I’m the cool dad. So, I don’t laugh at that. I also know it doesn’t warrant a response. “It’s rodent friendly, of course.” She’s a vegetarian. Something I find easy enough to accommodate but which her own family seems to continue to struggle with.

“Where are you headed?’ Ari calls after me just when I’m out of sight.

“Sky’s working on new material for her album, and since I’m the only musician she currently has access to, she asked me to help.” I say loud enough for her to hear even as I reach the stairs. “I have my phone on me.”

“I can probably manage the two-minute stroll across the house to get from here to her room,” Ari yells from inside her room.

“Yeah, but don’t,” I shout back. “Just call.” I’d like to pretend my intentions are to protect Sky’s creative space, but the truth is, for the first time in thirteen years, I want to give someone the opportunity to see more of me beyond who I am as Ari’s dad. And that’s impossible when she’s present. Because I’m always going to put that part of me first when she’s there. Hell, even when she’s not there, being her parent is at the forefront of everything I do and think and choose. But there are other aspects of me that surface for seconds at a time when I don’t have to worry or wonder about her safety or her needs being met, moments when I can think about meeting my own.

I’m just stepping into the lodge when my phone buzzes in my palm.

It’s Ari. Can we finish the box of popsicles in the freezer?

I roll my eyes. I just bought the box yesterday. There are probably eight popsicles left in there. Go for it.

It’s just juice anyway.

I notice Jack is at my side when I reach the stairs to make my way up to Sky’s suite. “Why do I feel like you were already headed this way and you’re not here for my sake?”

Jack responds by speeding up and beating me to the door, which she opens without hesitation to let herself inside.

“Sorry about that,” I mumble, making the effort at a half-assed knock even as I’m following my dog inside.

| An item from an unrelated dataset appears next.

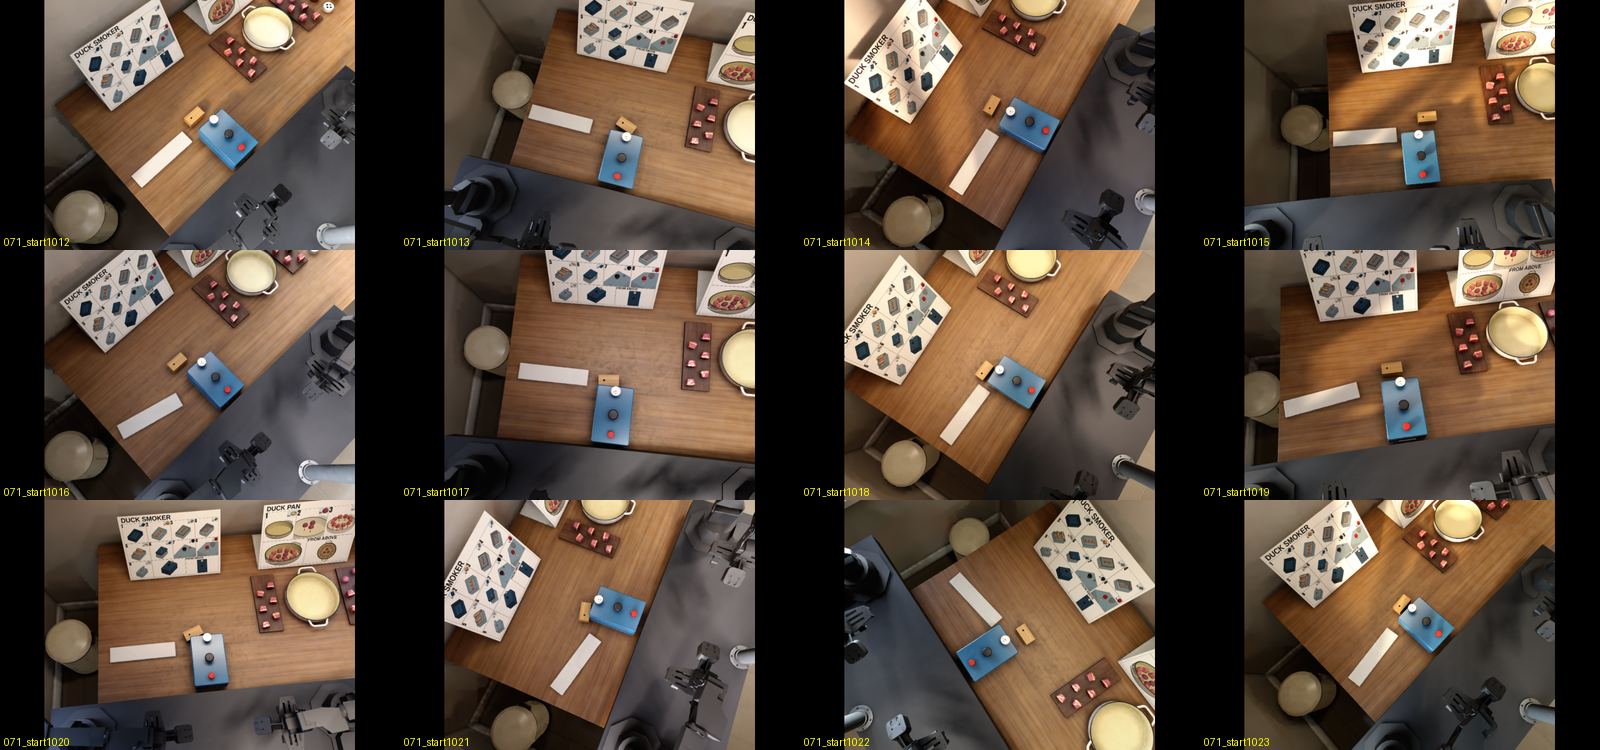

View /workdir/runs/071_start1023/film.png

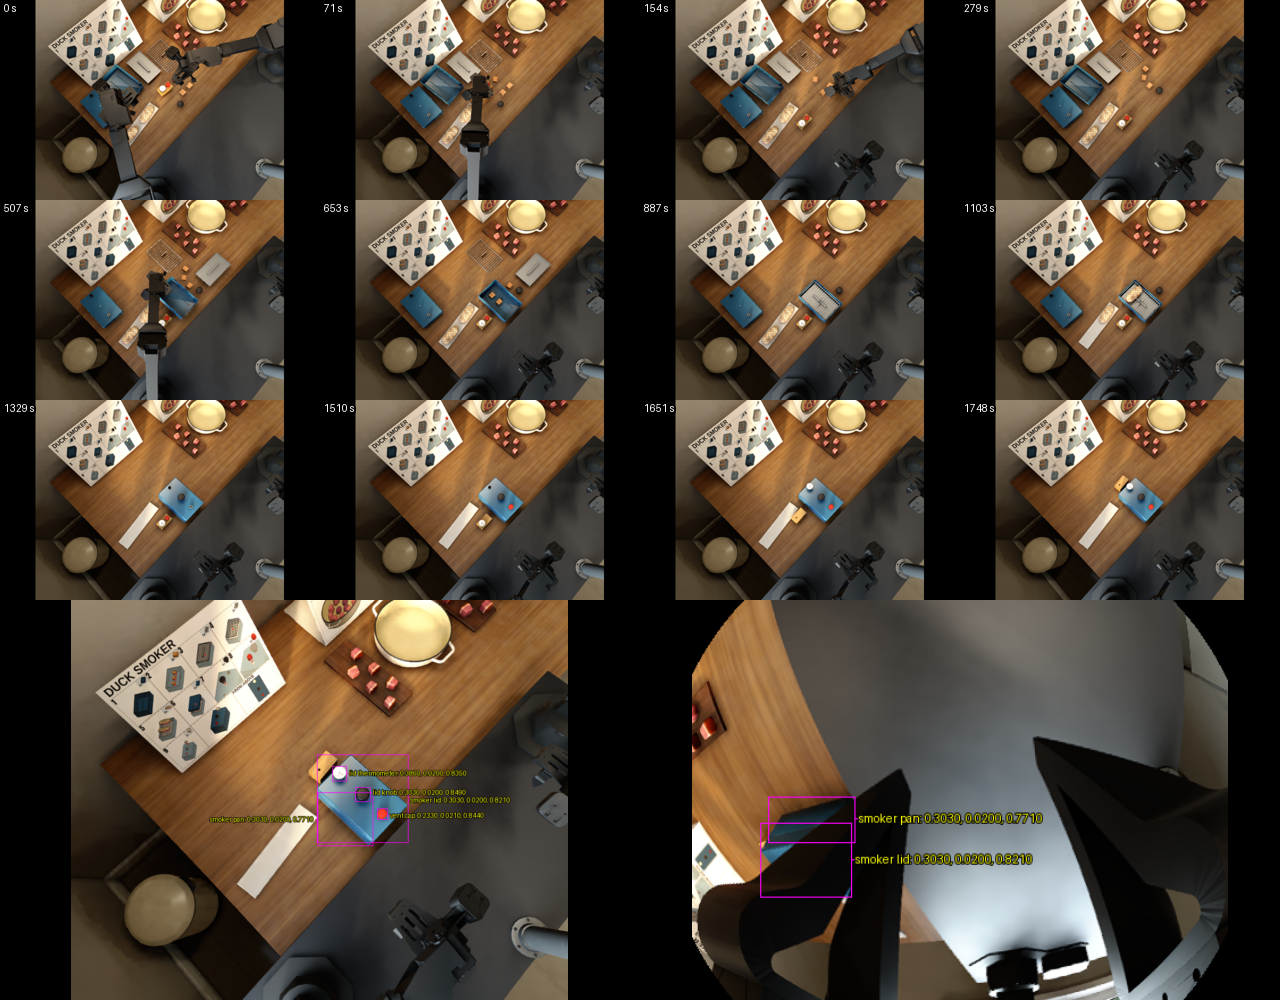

“I could lock the door if it bothered me,” she points out from where she’s sitting on the bed. She’s got about seven notebooks sprawled out around her with her guitar resting in her lap, serving as an arm rest for now from the looks of it.

“Are you planning to write every line in this song in a new notebook?” I ask, pulling a chair over to the bed to have a seat.

“These aren’t for writing in,” she informs me before she whips out a previously hidden pad of paper she was apparently sitting on. “This is for new stuff. These,” she spreads out both arms to encompass the spread of papers, “are all filled with old material that never made it anywhere but paper. I like to look through them all every so often, see if anything worth salvaging is hidden among the scribbles.”

“Any luck so far?” I lean forward trying to get a peek at the open pages closest to me. “What’s this one?”

She reaches out to snatch the notebook before I can even make out the first line. “That one’s junk. The whole book is. I pull that one out to remind me how far I’ve come and how much good shit can follow writing really bad shit.”

“Can I see it?” I gesture for her to hand it over, but she just clutches it tighter to her chest.

“Why?” Her eyes narrow suspiciously.

I shrug. “I just want to know what you think is shit.”

She starts to hand it over then whips it back before I can take it. “You’re not going to laugh at me?”

“Come on.” I’m about to laugh right now. “Who can make a promise like that in a situation like this?”

“A polite person who can restrain themselves to keep from hurting someone else’s feelings,” she counters straight-faced and clearly unimpressed with my response.

“Have I hurt your feelings even once since I’ve known you?” I return.

Her face softens, as does the ironclad grip on her notebook. She doesn’t answer but to hand it over to me.

“Thank you.” I maintain eye contact a moment longer with her, silently acknowledging the significance of the gesture. Then, I flip it open and start to take in her words. “You have a very warped idea of what shit is,” I tell her quietly, letting the lyrics settle before I turn the page to take in more.